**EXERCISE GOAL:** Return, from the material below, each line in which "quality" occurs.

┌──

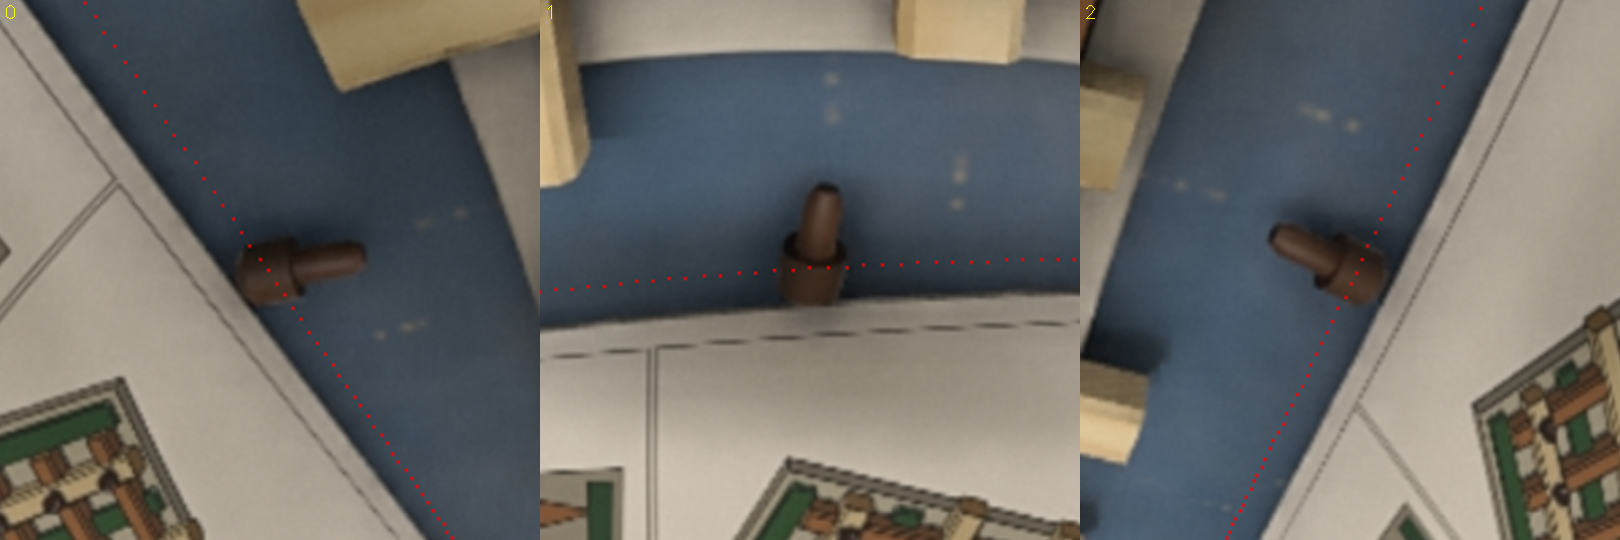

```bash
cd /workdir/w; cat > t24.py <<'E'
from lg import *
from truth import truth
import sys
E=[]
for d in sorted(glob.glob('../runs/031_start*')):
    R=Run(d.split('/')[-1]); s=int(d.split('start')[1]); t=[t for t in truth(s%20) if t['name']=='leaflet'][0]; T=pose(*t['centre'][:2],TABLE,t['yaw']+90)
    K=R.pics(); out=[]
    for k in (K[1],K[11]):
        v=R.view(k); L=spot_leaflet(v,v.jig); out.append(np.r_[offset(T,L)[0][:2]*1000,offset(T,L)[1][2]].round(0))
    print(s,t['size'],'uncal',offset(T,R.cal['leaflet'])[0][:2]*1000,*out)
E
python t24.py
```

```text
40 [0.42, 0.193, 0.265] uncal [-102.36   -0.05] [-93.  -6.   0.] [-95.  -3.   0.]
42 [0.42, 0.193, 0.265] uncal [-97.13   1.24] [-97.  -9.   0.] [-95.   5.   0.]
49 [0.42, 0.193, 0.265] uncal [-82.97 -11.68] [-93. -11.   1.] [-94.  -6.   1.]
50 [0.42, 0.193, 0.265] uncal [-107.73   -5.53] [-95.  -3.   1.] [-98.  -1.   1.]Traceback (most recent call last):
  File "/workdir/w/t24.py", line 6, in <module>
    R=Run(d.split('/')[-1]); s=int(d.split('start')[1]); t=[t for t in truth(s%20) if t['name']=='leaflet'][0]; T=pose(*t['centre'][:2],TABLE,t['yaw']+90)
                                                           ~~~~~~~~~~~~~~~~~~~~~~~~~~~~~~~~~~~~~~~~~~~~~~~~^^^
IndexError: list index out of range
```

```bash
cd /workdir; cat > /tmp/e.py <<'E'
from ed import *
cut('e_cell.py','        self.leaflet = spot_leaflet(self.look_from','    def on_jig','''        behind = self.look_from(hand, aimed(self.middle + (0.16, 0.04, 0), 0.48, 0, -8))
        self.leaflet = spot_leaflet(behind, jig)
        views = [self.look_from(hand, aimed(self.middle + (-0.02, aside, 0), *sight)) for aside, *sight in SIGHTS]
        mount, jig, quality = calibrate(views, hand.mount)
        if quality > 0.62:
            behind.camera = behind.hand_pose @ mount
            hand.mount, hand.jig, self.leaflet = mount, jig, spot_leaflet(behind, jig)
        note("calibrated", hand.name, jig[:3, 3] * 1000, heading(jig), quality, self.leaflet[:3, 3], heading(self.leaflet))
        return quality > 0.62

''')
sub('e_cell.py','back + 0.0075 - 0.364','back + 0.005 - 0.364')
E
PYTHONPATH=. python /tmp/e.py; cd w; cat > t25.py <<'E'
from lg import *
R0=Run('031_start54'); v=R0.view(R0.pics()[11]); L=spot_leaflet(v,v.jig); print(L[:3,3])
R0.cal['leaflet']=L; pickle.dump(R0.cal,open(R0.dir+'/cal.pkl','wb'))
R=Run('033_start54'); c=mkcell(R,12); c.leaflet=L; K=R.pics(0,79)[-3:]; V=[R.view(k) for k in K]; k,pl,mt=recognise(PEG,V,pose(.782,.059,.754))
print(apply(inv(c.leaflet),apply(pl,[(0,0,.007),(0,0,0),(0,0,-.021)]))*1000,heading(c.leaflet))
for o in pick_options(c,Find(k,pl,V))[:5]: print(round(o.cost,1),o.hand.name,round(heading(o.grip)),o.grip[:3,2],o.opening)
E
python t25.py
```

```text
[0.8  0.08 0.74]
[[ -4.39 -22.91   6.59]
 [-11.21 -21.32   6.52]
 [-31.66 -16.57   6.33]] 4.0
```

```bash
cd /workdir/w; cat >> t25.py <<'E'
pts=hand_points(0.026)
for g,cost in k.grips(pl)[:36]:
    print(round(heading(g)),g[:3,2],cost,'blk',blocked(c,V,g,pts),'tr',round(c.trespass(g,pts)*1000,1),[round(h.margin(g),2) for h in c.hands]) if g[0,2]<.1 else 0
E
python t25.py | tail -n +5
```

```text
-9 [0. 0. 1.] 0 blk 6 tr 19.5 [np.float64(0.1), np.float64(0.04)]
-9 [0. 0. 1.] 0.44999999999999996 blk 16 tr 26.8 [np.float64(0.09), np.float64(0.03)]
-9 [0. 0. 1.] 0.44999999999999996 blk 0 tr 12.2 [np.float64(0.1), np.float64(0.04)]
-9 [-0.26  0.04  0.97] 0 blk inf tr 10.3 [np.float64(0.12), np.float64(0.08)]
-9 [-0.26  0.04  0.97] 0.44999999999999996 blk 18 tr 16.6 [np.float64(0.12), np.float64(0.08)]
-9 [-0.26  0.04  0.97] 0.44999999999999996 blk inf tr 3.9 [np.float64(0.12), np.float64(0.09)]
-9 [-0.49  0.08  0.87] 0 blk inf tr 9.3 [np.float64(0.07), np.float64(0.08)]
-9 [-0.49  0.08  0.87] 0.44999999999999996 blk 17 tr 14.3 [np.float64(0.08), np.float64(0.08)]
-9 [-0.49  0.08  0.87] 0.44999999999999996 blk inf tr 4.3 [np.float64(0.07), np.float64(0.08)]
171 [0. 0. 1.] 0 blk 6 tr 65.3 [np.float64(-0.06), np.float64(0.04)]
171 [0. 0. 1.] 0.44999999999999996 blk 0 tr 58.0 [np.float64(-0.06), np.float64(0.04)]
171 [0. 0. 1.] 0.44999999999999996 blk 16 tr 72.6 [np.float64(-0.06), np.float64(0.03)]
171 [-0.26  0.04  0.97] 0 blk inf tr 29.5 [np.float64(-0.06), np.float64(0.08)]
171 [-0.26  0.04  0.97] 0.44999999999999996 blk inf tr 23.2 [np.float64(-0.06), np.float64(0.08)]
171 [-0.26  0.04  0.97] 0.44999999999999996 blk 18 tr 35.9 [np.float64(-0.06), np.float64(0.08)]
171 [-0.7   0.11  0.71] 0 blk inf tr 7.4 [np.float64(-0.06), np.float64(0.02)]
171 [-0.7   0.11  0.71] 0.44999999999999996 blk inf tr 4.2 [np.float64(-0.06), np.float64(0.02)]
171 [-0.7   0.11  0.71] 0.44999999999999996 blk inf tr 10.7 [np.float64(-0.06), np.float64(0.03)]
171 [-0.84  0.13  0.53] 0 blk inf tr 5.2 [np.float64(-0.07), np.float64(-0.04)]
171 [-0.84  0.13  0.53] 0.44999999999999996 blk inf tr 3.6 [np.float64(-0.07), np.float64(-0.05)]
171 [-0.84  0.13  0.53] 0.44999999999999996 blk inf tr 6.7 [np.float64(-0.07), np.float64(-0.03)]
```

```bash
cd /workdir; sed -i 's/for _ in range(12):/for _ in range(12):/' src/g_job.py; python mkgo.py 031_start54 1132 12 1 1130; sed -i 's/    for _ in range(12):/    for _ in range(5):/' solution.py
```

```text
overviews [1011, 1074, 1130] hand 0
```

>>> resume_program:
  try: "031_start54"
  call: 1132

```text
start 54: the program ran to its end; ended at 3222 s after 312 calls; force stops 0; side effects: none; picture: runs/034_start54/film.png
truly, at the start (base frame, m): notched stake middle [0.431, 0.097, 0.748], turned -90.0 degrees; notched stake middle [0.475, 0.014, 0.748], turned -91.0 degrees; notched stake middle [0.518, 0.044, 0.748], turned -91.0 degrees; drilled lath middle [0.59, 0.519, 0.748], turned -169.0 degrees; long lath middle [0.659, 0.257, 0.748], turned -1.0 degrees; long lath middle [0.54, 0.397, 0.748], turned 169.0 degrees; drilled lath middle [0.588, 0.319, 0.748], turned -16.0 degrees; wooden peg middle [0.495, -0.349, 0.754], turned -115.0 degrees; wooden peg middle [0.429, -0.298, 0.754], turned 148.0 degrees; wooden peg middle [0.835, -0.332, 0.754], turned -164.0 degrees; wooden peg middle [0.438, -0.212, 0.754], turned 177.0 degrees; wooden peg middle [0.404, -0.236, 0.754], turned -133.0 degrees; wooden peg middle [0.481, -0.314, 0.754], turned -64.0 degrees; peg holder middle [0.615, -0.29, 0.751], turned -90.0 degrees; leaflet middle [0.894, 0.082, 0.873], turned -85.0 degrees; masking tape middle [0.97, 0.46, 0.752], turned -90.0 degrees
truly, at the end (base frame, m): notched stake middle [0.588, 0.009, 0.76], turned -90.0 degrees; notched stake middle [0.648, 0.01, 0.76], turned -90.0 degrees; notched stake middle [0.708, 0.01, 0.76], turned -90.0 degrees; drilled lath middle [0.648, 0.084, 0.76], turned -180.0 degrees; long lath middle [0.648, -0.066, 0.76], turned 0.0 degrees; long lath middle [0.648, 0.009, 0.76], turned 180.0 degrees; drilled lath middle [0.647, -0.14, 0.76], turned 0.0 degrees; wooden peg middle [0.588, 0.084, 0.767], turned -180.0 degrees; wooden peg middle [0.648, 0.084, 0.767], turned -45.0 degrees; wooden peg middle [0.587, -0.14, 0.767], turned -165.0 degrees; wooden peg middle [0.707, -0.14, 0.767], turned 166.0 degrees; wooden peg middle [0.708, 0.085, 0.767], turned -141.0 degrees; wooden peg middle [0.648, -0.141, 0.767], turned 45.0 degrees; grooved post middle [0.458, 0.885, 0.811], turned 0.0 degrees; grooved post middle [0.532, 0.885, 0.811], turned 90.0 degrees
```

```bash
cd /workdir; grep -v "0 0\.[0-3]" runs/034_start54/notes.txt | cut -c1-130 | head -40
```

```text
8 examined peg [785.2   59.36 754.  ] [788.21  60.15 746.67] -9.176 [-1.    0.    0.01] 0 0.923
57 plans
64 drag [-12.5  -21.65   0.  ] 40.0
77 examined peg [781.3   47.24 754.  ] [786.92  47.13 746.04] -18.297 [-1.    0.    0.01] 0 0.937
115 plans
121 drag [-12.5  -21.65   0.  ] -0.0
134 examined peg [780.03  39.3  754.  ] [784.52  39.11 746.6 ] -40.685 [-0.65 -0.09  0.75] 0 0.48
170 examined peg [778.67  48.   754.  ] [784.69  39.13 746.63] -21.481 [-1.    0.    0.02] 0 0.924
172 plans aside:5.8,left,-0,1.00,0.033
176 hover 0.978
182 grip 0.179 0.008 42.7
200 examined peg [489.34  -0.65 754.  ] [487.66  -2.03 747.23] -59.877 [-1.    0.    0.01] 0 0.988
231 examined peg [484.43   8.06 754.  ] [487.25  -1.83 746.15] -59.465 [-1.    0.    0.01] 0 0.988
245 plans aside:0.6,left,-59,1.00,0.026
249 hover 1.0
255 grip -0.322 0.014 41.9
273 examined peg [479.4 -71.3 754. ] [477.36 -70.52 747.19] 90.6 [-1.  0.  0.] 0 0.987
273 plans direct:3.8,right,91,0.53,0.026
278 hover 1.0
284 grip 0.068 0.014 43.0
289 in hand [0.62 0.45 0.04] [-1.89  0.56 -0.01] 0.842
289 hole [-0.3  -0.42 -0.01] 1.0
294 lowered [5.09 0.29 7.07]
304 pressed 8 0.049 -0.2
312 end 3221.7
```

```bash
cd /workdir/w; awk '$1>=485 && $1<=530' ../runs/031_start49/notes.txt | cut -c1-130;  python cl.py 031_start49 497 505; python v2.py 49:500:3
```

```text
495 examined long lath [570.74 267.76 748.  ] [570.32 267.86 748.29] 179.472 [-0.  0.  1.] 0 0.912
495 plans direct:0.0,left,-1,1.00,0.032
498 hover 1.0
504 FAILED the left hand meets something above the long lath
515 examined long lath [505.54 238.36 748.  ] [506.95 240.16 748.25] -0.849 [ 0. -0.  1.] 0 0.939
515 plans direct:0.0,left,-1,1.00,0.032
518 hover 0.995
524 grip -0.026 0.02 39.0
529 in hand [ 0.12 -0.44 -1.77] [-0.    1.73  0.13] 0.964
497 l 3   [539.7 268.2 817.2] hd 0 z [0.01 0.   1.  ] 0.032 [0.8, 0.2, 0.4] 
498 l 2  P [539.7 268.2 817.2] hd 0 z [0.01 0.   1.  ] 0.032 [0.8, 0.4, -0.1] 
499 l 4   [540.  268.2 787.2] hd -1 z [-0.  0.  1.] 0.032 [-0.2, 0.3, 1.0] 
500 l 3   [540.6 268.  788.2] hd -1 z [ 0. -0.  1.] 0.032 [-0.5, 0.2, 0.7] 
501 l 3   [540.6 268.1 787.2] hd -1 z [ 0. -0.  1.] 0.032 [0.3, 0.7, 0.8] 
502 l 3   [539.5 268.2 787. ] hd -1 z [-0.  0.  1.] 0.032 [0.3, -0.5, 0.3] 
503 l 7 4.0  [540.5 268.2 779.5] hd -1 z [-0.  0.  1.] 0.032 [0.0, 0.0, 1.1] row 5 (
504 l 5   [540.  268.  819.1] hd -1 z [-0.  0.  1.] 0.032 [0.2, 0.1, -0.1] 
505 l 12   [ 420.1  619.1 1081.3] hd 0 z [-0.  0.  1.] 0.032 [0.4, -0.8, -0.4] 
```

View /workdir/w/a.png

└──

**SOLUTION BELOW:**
        mount, jig, quality = calibrate(views, hand.mount)
        if quality > 0.62:
        note("calibrated", hand.name, jig[:3, 3] * 1000, heading(jig), quality, self.leaflet[:3, 3], heading(self.leaflet))
        return quality > 0.62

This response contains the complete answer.